According to Stephanie Alexander in The Cook’s Companion, freshly picked chestnuts need to be dried to reduce their moisture content and to reduce the risk of their becoming mouldy. Spread them out in the sun until they’re completely dry, or simply rub them dry with a cloth before storing them.
To score the shell I use a craft scalpel, which you can find in an art supply shop or a newsagent’s. I place the nut on a board to score it safely. There’s nothing worse than trying to staunch heavy bleeding from a nasty cut just as you’re primed to enjoy yourself.
Roast the chestnuts at 180ºC, or barbeque them for about 20 minutes. After removing them from the heat, wrap the nuts in a tea towel for about five minutes before peeling. There are two sets of skin to be removed: the outer shell and the thinner, inner skin. Sprinkle the chestnuts lightly with salt and savour warm.
I found this recipe for a chestnut cake in The Food of Italy, by Claudia Roden.

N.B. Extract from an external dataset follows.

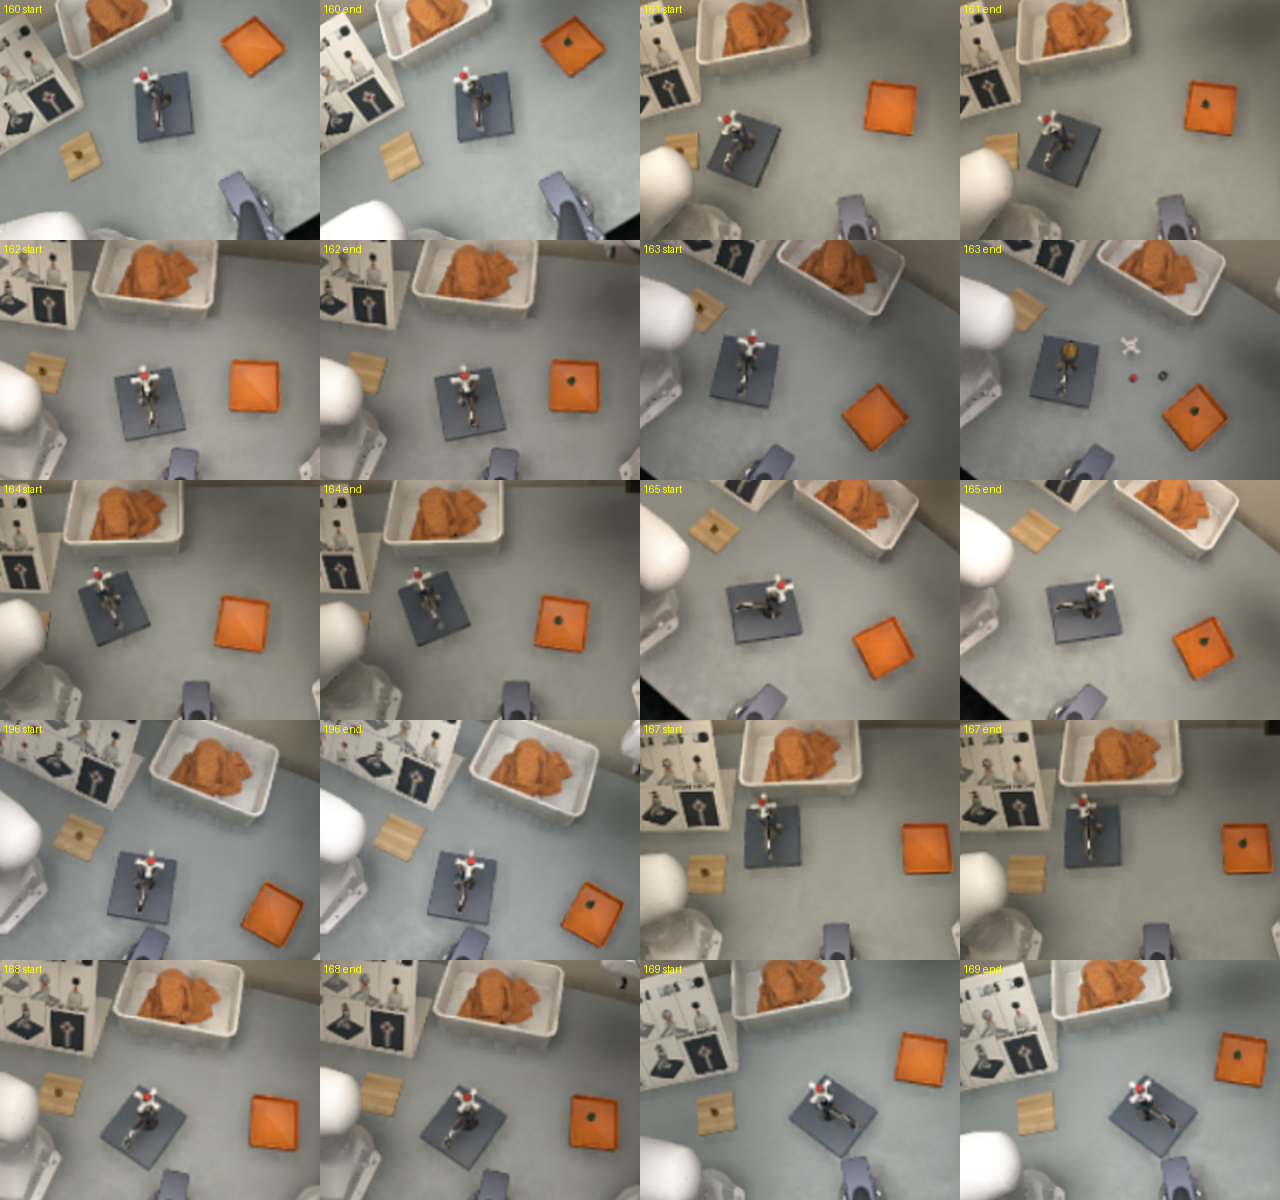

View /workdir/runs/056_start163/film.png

As it calls for five eggs, it’s the type of cake that would be perfect if you keep chooks. And with an ingredient such as cognac, it’s probably more of a special-occasion cake than your everyday slice-with-a-cuppa variety.
My partner plans to make it, bless him, once the weather calms down a little and it’s safe to venture to the shops without arboreal detritus hampering our journey:
TORTA DI CASTAGNE
Chestnut Cake
500g chestnuts
300ml milk
250g sugar
100g blanched almonds or walnuts, finely chopped
5 eggs
100g butter, softened
Grated peel of 1 lemon
100g bitter or dark chocolate, grated
2-3 tablespoons of Strega or cognac
A little flour
- Make a long slit on the flat side of each chestnut and put them under the grill, turning them over to brown on both sides.
- Peel them while still hot.
- Simmer chestnuts in enough milk to cover for about 15 minutes till soft. Drain and mash to a pulp in a food processor.
- Beat the egg yolks with the sugar.
- Add the butter (keep aside a knob to grease the cake tin), chestnuts and almonds or walnuts, grated lemon peel, chocolate and Strega or cognac, and stir thoroughly.
- Fold in the stiffly beaten egg whites and pour into a buttered and floured 27cm cake tin.
- Bake in a 180ºC oven (gas mark 4) for about 50-60 minutes. Turn out and serve cold.
Of course, if fresh chestnuts aren’t available you could use chestnut purée. In that case, ignore the first three steps.
Twenty years ago, chestnuts were quite a scarce commodity in Australia, even in the cooler parts of the country. These days there are so many producers that they’ve formed a grower’s organisation called Chestnuts Australia, on whose website you can find out just about anything you wish to know about these increasingly popular nuts.
By the way, I’ve just realised that I didn’t include chocolate in that list of heart-warming aromas, although I have even seen chocolate-scented candles in shops around town. Any enterprising candle-makers out there: I reckon there’s definitely a niche for roasted-chestnut, brewed-coffee and freshly-baked varieties.
Now I’m off to do some serious multi-tasking in front of the fire.